Sales of new vehicles in Australia slumped sharply again in September, down 6.9 per cent for the 18th consecutive monthly fall, and despite a rise in electric vehicle and hybrid sales and a burst of activity from Tesla’s newly released Model 3.
The Federated Chamber of Automotive Industries, the peak body for the automotive industry in Australia, says the total September sales of 88,181 new vehicle sales was down 6.9 per cent on the same month last year, and the year-to-date total of 811,464 vehicles represents a fall of 7.9 per cent.
The FCAI blames economic factors, and tight lending restrictions from financial institutions.

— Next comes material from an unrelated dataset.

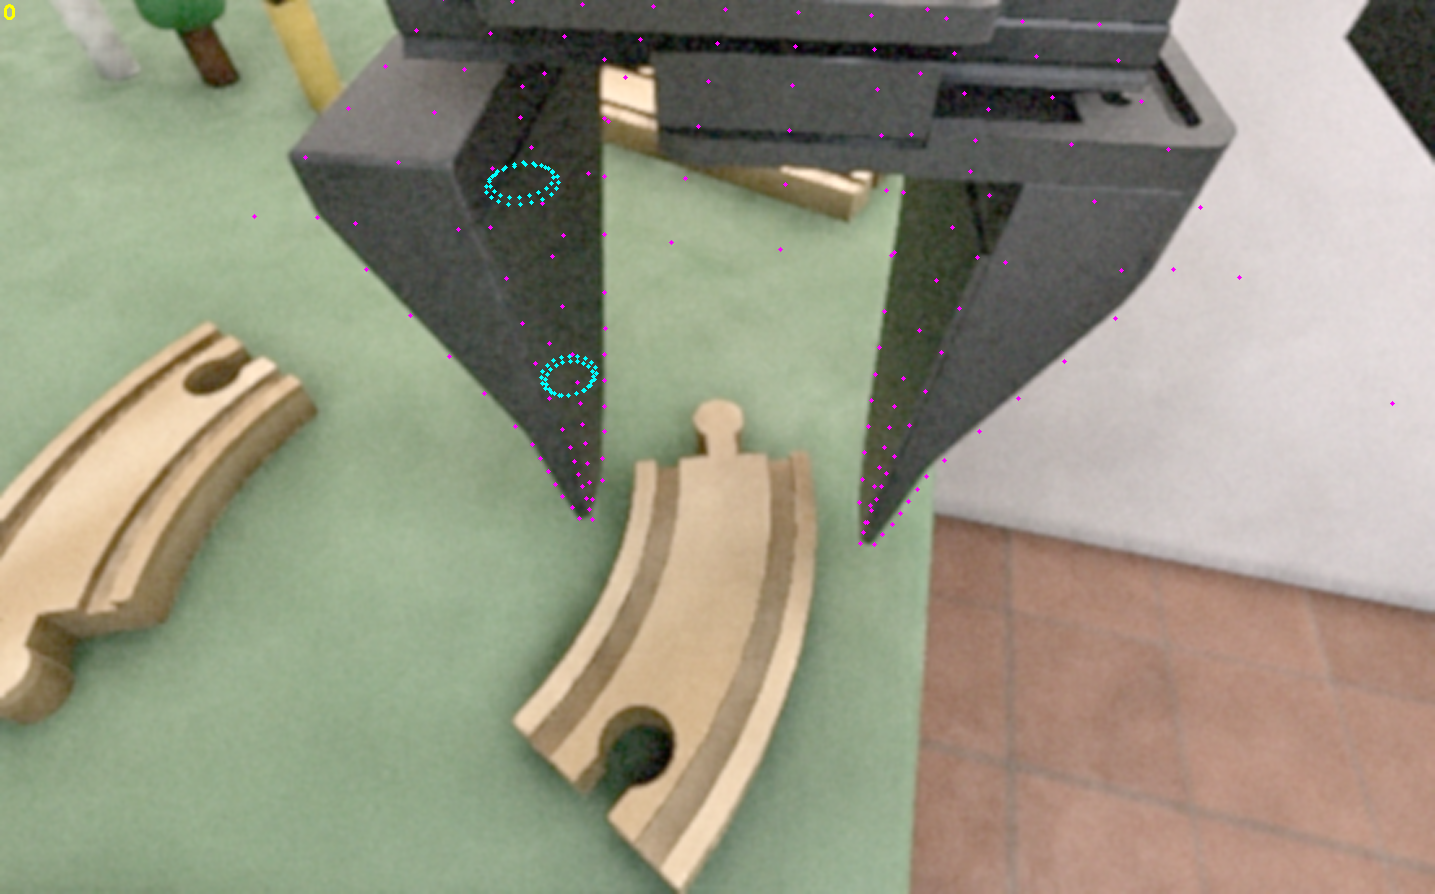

“It is clear the slower sales rate the market is experiencing is in line with the broader economic environment in Australia,” FCAI Tony Weber chief executive said in a statement.
“Of particular concern to the industry is the restrictive regulatory lending conditions currently facing consumers. The question has to be asked – are these results telling us we have made it too difficult for people to finance basic purchases in today’s Australia?”
The FCAI makes no mention of the impact of electric vehicles, despite the fact that their numbers are surging, and had doubled in the year to the start of September, albeit from a very small base. And that was before the Model 3 deliveries began in earnest.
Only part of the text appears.